Fıstıkağacından başlayıp Kuzguncuk sahiline kadar inen Fethipaşa korusu dört mevsim çok güzeldir. Sonbaharda ve kışın karlı havada ağaçların görüntüsü muhteşemdir. Yürüyüş parkuru tartan zemindir. her türlü spor aleti vardır. sabahları spor hocası gelir akademiden. Ama ben tembellikten bura yerine tutar alışveriş merkezinin en üstüne tırmanırım.

Eminönü Yeni Caminin önünde güvercinlere yem verin ya da verenleri seyredin dört mevsim.Ama güvercinler artık çok azaldı.

Moda da Bomontiye gidin isterseniz tüm salon oyunlarını oynayabileceğiniz kahveler var.

Cadde Bostan sahilinde gezinin, Adalar manzarası seyredin.

Boğaz Köprüsünden geçerken aşağıya Ortaköy sokaklarına bakın.

Benden bu kadar arkadaşlar yemeden içmeden ancak buralarda gezebilirsiniz. Ama mesela ben Yıldız Parkına gitsem Malta Köşkünde bir çay içer.

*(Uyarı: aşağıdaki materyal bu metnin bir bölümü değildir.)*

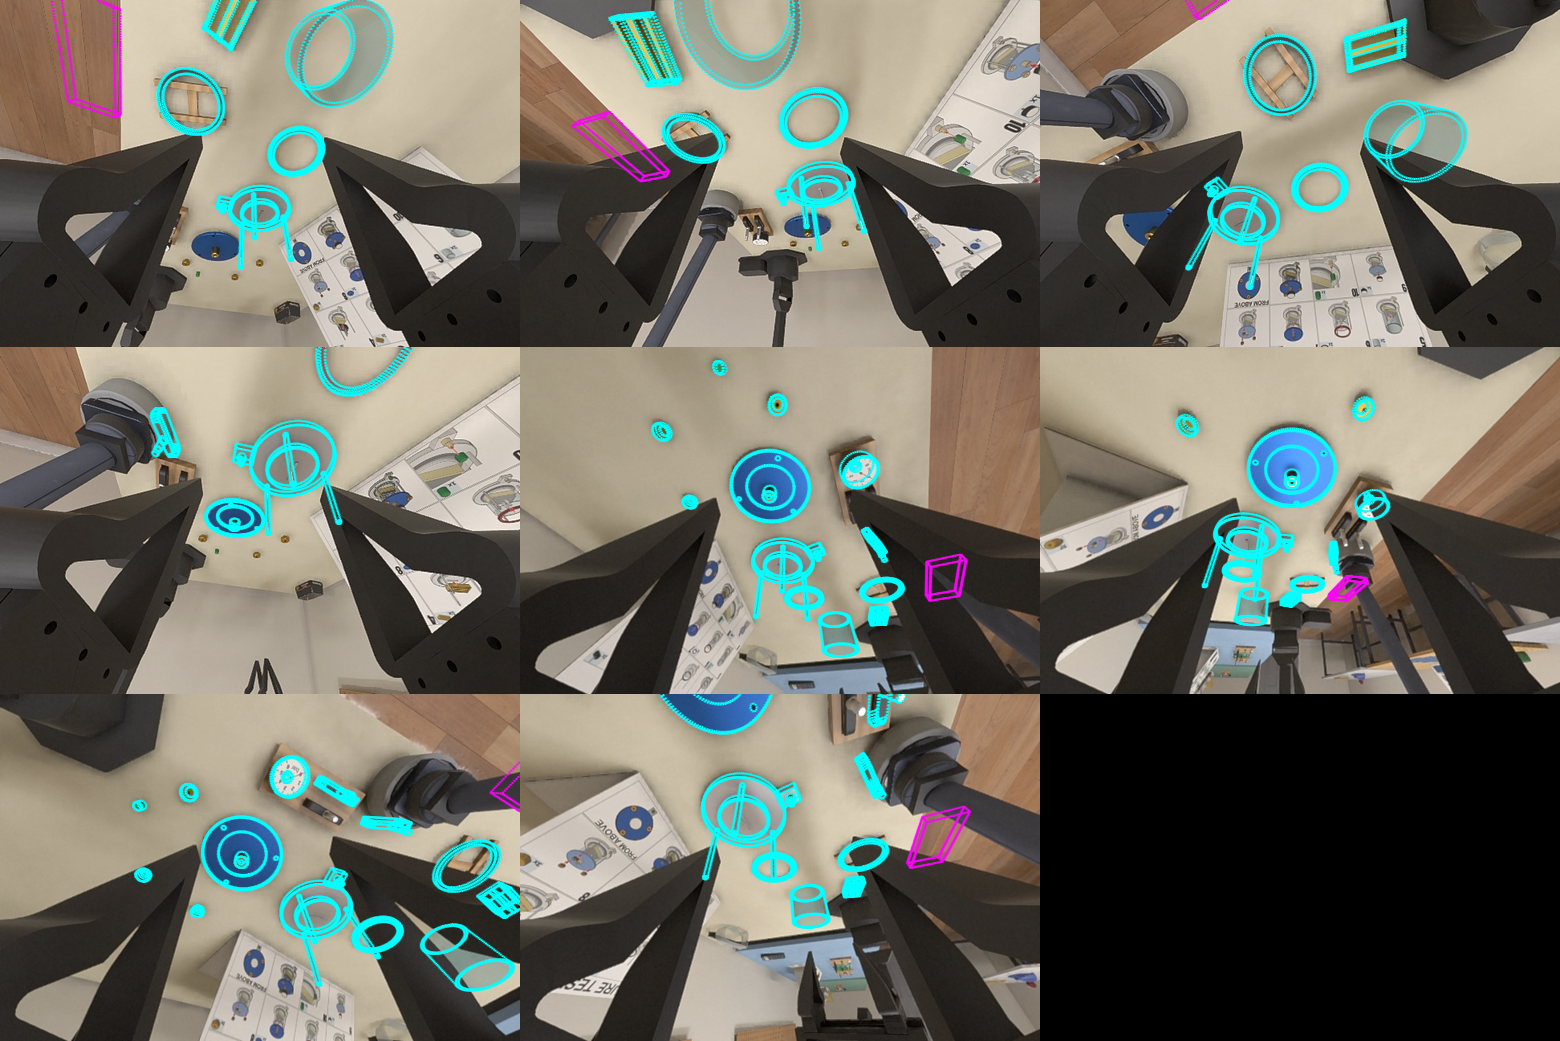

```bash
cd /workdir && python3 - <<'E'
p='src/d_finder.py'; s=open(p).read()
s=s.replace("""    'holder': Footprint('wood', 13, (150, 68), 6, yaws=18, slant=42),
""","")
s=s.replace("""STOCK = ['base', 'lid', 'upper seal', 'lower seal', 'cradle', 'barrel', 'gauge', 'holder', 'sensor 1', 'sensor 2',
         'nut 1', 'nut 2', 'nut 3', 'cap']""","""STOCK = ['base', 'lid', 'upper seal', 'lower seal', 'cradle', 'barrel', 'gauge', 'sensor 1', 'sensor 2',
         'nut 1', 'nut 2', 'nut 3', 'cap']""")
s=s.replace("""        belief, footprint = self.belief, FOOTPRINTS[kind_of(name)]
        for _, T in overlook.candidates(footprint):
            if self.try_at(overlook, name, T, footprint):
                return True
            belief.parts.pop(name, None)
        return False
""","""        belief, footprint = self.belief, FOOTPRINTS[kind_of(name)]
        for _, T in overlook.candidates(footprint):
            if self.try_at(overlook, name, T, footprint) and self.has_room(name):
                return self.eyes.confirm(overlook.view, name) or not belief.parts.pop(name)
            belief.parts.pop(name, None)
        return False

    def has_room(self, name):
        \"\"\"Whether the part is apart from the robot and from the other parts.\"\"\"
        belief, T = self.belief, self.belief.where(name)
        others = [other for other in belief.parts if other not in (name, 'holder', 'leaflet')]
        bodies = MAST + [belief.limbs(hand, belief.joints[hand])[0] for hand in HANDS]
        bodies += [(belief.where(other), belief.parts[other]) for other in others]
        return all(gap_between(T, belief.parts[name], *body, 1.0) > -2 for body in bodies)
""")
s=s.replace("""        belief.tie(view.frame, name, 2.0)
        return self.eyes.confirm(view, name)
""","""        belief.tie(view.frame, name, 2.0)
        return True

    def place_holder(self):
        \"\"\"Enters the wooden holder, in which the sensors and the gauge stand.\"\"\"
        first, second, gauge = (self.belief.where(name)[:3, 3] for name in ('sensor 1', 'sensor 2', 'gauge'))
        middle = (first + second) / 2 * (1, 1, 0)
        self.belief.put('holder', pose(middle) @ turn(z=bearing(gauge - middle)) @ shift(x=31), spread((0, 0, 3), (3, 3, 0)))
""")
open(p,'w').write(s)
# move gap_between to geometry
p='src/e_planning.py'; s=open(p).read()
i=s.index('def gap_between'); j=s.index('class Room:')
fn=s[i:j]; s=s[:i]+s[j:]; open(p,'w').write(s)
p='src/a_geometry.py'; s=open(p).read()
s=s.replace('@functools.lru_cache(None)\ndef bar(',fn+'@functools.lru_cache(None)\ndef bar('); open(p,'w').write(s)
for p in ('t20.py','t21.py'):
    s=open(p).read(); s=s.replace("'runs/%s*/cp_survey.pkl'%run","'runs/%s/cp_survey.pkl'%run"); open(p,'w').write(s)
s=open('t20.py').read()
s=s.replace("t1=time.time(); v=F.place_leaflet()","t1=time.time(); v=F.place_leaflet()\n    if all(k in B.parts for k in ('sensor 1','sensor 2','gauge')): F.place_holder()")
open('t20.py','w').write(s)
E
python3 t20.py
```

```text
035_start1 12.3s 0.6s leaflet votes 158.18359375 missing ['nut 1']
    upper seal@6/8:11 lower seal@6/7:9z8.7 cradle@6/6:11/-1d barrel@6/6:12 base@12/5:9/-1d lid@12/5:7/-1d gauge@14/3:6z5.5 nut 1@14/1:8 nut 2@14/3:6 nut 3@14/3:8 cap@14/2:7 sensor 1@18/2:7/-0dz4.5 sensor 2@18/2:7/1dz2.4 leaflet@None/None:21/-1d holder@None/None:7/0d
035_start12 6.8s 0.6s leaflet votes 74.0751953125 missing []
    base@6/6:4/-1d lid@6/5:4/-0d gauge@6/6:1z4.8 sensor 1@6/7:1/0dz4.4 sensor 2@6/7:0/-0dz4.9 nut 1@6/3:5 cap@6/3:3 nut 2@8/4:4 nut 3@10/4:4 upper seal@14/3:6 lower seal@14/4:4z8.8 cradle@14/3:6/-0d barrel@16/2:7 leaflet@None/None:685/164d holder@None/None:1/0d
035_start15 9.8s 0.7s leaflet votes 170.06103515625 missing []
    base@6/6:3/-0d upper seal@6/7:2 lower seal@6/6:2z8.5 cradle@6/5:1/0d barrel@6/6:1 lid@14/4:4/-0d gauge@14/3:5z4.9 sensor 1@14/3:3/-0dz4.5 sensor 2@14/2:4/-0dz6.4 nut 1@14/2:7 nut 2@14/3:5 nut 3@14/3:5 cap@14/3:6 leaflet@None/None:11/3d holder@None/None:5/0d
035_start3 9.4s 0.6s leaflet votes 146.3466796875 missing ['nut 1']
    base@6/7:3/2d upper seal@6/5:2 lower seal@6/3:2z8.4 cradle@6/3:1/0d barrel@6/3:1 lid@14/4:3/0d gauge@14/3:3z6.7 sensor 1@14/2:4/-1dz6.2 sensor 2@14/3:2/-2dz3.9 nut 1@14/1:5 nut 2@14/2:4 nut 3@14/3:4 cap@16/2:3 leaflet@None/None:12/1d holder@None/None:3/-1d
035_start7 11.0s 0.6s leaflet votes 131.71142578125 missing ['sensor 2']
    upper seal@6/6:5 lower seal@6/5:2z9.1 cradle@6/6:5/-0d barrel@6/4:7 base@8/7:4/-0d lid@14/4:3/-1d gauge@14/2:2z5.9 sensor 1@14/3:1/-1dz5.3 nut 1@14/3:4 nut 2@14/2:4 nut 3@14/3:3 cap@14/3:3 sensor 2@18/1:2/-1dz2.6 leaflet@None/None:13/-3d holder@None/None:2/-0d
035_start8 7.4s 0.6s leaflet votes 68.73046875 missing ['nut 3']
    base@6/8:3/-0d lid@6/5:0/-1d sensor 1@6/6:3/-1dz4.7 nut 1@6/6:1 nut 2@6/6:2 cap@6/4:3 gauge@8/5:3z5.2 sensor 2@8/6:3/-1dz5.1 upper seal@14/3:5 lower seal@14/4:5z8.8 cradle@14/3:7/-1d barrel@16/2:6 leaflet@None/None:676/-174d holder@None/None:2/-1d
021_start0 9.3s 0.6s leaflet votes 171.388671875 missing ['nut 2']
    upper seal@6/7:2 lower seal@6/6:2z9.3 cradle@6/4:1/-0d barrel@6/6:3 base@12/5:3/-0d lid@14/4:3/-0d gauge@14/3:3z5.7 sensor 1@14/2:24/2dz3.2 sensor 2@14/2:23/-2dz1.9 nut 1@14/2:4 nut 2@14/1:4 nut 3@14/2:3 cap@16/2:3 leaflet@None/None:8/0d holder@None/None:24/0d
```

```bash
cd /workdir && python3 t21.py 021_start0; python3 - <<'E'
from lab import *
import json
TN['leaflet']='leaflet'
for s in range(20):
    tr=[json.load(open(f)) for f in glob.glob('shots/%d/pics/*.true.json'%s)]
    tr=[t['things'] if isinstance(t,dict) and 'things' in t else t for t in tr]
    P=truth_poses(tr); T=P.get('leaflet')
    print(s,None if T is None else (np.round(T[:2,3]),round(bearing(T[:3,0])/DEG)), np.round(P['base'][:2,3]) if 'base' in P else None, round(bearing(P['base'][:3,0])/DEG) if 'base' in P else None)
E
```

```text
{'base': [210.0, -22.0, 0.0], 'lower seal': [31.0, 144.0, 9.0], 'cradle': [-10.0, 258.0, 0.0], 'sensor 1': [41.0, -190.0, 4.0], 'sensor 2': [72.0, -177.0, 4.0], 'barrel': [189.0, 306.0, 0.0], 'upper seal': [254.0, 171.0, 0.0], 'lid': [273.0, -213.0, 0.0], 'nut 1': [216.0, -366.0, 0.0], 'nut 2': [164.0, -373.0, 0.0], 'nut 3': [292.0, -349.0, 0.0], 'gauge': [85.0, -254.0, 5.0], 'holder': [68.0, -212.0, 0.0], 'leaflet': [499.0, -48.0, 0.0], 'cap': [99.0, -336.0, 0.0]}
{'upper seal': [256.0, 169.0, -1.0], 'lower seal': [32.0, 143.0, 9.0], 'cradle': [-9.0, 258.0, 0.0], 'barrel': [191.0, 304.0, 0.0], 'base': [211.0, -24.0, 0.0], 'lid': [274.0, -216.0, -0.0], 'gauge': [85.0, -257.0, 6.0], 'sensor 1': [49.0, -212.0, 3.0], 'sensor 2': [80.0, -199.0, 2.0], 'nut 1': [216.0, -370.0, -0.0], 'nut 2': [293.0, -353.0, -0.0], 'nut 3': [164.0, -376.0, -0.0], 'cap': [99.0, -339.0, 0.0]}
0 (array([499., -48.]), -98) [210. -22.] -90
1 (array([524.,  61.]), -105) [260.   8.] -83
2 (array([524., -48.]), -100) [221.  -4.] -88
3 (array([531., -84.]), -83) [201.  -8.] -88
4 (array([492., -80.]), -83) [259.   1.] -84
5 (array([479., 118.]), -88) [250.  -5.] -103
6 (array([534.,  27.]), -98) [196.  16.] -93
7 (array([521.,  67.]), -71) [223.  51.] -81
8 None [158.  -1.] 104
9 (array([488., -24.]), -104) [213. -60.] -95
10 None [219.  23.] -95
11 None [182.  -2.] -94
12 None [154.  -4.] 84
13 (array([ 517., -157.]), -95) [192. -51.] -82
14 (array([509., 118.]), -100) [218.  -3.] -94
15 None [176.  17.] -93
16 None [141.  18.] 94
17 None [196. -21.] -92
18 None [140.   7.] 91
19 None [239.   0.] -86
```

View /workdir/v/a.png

Yıldız Sarayının en nadide porselenlerine bi bakarım. Emirgana gitsem ÇınarAltında bi yengen tost yerim. Kanlıca da yoğurdun tadına bakarım. Moda da Ali Usta dan tutti frutti dondurma yerim. Ortaköyde kumpir yemeden dönmem ama yine de siz bilirsiniz tabi hehehehe.

*******************************************************************
Şimdi gelellim yazmadığım günlerde ben ne yaptım. Cuma günü arkadaşlarımla önce bi yemek yedim sonra da iki tur okey partisi yaptım. Üsküdar da yağmur altında şahane bir yürüyüş yaptım.

Pazar günü kocam çalıştı. Gamsegamse ile Zuz 'a gittik. Saat iki buçuk da onun evindeydik ve geç kaldığımızı söyledi. Zaten saat kaç da gidersek gidelim mutlaka geç kalmış oluruz:)). Bizi kahvaltıya beklemiş. Çayı demlemiş, yumurtalı ekmek kızartmış, turşu kavurmuş. Yolda arayıp ekmek almamızı söyledi. Gamse , birinci fırından mı alcaz, ikinci fırından mı dedi bana. Ben de-boş ver nasılsa, ikinciden alsak birinciden, birinciden alsak ikinci fırından alacaktınız, oranın ekmeği güzel çünkü der bize dedim ve aynen oldu. Hangi fırından aldınız dedi, ikinciden dedim, birinciden alacaktınız dedi)). Bilmem kaç fincan çay içtim saymadım, ekmeklerin yanında aldığımız simitler de fırından henüz çıkmıştı, dumanı üstündeydi. Yedik içtik, sonra Gamse ile o yağmurda bi de Bağdat caddesi yaptık , oradan Capitol'e geçtik. Biraz da orada dolaşıp bir şeyler aldık. Çıktık yağmur hala yağıyordu. Kocamla da buluşup eve geldik. Gece de okudum biraz.

Bu gün evdeydim. Kayda değer hiç bir şey yapmadım.Ama yarın sabah kahvaltısına Beyoğlundayım. Hava çok kötü olmazssa tabi...

Bir de Issız Adam yazıma gelen bir Google aramasını yazmak istiyorum , yuh yani denilebilecek cinsten. Aynen şöyle----sinemaya gitmeden ıssız adam seyretmek-- nasıl ama.